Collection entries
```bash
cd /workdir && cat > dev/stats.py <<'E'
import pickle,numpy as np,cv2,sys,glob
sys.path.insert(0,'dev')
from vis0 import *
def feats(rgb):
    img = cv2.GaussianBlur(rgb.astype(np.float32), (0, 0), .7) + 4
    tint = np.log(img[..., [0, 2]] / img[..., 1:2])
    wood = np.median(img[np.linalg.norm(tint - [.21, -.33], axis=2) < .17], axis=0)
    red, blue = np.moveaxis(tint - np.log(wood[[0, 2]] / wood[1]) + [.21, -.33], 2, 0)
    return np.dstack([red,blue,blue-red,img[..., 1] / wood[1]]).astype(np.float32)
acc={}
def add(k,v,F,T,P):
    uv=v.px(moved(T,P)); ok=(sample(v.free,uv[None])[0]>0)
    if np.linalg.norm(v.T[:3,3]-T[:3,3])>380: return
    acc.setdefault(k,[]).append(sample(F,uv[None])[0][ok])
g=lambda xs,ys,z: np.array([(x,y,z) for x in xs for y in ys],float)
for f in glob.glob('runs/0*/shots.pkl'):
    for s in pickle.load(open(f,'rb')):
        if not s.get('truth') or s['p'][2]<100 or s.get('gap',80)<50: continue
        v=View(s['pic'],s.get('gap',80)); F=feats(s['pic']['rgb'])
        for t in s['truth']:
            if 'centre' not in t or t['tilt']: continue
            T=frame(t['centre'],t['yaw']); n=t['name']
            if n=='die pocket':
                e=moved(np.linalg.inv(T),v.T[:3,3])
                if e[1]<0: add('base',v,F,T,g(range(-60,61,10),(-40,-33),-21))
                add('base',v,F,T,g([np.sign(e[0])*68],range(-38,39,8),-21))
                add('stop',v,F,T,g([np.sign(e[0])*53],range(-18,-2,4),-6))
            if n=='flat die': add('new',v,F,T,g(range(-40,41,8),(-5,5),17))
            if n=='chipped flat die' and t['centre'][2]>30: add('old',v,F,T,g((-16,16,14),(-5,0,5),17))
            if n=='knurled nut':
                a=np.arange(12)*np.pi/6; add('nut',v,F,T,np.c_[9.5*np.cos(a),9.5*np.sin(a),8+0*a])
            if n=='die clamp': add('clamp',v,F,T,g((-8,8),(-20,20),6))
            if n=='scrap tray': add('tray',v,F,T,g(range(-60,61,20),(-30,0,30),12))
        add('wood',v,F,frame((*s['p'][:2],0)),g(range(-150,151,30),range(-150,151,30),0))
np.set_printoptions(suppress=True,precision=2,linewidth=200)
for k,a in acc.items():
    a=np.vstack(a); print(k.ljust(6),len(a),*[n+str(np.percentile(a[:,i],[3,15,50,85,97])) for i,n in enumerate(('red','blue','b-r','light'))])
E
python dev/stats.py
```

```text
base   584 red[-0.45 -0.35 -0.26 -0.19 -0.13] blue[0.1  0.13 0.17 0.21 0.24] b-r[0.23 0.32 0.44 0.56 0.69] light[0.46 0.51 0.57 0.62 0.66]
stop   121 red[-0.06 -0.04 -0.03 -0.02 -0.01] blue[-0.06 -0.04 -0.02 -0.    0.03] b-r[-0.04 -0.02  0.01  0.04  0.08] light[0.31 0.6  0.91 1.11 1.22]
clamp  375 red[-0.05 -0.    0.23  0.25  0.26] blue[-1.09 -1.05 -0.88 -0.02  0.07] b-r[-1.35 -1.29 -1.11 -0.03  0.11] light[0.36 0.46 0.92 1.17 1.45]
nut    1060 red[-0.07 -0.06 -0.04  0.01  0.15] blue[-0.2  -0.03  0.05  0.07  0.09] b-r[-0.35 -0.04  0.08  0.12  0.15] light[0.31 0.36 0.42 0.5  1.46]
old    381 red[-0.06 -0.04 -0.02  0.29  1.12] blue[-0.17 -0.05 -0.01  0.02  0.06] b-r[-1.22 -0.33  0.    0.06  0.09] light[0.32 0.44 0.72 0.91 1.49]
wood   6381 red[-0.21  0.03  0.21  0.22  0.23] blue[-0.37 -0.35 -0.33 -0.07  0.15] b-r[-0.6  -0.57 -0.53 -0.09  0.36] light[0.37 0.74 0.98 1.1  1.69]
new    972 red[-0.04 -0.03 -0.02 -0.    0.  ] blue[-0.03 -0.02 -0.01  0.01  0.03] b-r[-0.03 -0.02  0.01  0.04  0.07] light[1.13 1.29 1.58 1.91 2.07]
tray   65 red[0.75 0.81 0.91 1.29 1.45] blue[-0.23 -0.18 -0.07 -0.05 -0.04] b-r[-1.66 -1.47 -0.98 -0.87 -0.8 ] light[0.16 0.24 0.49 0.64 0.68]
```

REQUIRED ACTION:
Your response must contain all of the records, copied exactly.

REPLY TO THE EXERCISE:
```bash
cd /workdir && cat > dev/stats.py <<'E'
import pickle,numpy as np,cv2,sys,glob
sys.path.insert(0,'dev')
from vis0 import *
def feats(rgb):
    img = cv2.GaussianBlur(rgb.astype(np.float32), (0, 0), .7) + 4
    tint = np.log(img[..., [0, 2]] / img[..., 1:2])
    wood = np.median(img[np.linalg.norm(tint - [.21, -.33], axis=2) < .17], axis=0)
    red, blue = np.moveaxis(tint - np.log(wood[[0, 2]] / wood[1]) + [.21, -.33], 2, 0)
    return np.dstack([red,blue,blue-red,img[..., 1] / wood[1]]).astype(np.float32)
acc={}
def add(k,v,F,T,P):
    uv=v.px(moved(T,P)); ok=(sample(v.free,uv[None])[0]>0)
    if np.linalg.norm(v.T[:3,3]-T[:3,3])>380: return
    acc.setdefault(k,[]).append(sample(F,uv[None])[0][ok])
g=lambda xs,ys,z: np.array([(x,y,z) for x in xs for y in ys],float)
for f in glob.glob('runs/0*/shots.pkl'):
    for s in pickle.load(open(f,'rb')):
        if not s.get('truth') or s['p'][2]<100 or s.get('gap',80)<50: continue
        v=View(s['pic'],s.get('gap',80)); F=feats(s['pic']['rgb'])
        for t in s['truth']:
            if 'centre' not in t or t['tilt']: continue
            T=frame(t['centre'],t['yaw']); n=t['name']
            if n=='die pocket':
                e=moved(np.linalg.inv(T),v.T[:3,3])
                if e[1]<0: add('base',v,F,T,g(range(-60,61,10),(-40,-33),-21))
                add('base',v,F,T,g([np.sign(e[0])*68],range(-38,39,8),-21))
                add('stop',v,F,T,g([np.sign(e[0])*53],range(-18,-2,4),-6))
            if n=='flat die': add('new',v,F,T,g(range(-40,41,8),(-5,5),17))
            if n=='chipped flat die' and t['centre'][2]>30: add('old',v,F,T,g((-16,16,14),(-5,0,5),17))
            if n=='knurled nut':
                a=np.arange(12)*np.pi/6; add('nut',v,F,T,np.c_[9.5*np.cos(a),9.5*np.sin(a),8+0*a])
            if n=='die clamp': add('clamp',v,F,T,g((-8,8),(-20,20),6))
            if n=='scrap tray': add('tray',v,F,T,g(range(-60,61,20),(-30,0,30),12))
        add('wood',v,F,frame((*s['p'][:2],0)),g(range(-150,151,30),range(-150,151,30),0))
np.set_printoptions(suppress=True,precision=2,linewidth=200)
for k,a in acc.items():
    a=np.vstack(a); print(k.ljust(6),len(a),*[n+str(np.percentile(a[:,i],[3,15,50,85,97])) for i,n in enumerate(('red','blue','b-r','light'))])
E
python dev/stats.py
```

```text
base   584 red[-0.45 -0.35 -0.26 -0.19 -0.13] blue[0.1  0.13 0.17 0.21 0.24] b-r[0.23 0.32 0.44 0.56 0.69] light[0.46 0.51 0.57 0.62 0.66]
stop   121 red[-0.06 -0.04 -0.03 -0.02 -0.01] blue[-0.06 -0.04 -0.02 -0.    0.03] b-r[-0.04 -0.02  0.01  0.04  0.08] light[0.31 0.6  0.91 1.11 1.22]
clamp  375 red[-0.05 -0.    0.23  0.25  0.26] blue[-1.09 -1.05 -0.88 -0.02  0.07] b-r[-1.35 -1.29 -1.11 -0.03  0.11] light[0.36 0.46 0.92 1.17 1.45]
nut    1060 red[-0.07 -0.06 -0.04  0.01  0.15] blue[-0.2  -0.03  0.05  0.07  0.09] b-r[-0.35 -0.04  0.08  0.12  0.15] light[0.31 0.36 0.42 0.5  1.46]
old    381 red[-0.06 -0.04 -0.02  0.29  1.12] blue[-0.17 -0.05 -0.01  0.02  0.06] b-r[-1.22 -0.33  0.    0.06  0.09] light[0.32 0.44 0.72 0.91 1.49]
wood   6381 red[-0.21  0.03  0.21  0.22  0.23] blue[-0.37 -0.35 -0.33 -0.07  0.15] b-r[-0.6  -0.57 -0.53 -0.09  0.36] light[0.37 0.74 0.98 1.1  1.69]
new    972 red[-0.04 -0.03 -0.02 -0.    0.  ] blue[-0.03 -0.02 -0.01  0.01  0.03] b-r[-0.03 -0.02  0.01  0.04  0.07] light[1.13 1.29 1.58 1.91 2.07]
tray   65 red[0.75 0.81 0.91 1.29 1.45] blue[-0.23 -0.18 -0.07 -0.05 -0.04] b-r[-1.66 -1.47 -0.98 -0.87 -0.8 ] light[0.16 0.24 0.49 0.64 0.68]
```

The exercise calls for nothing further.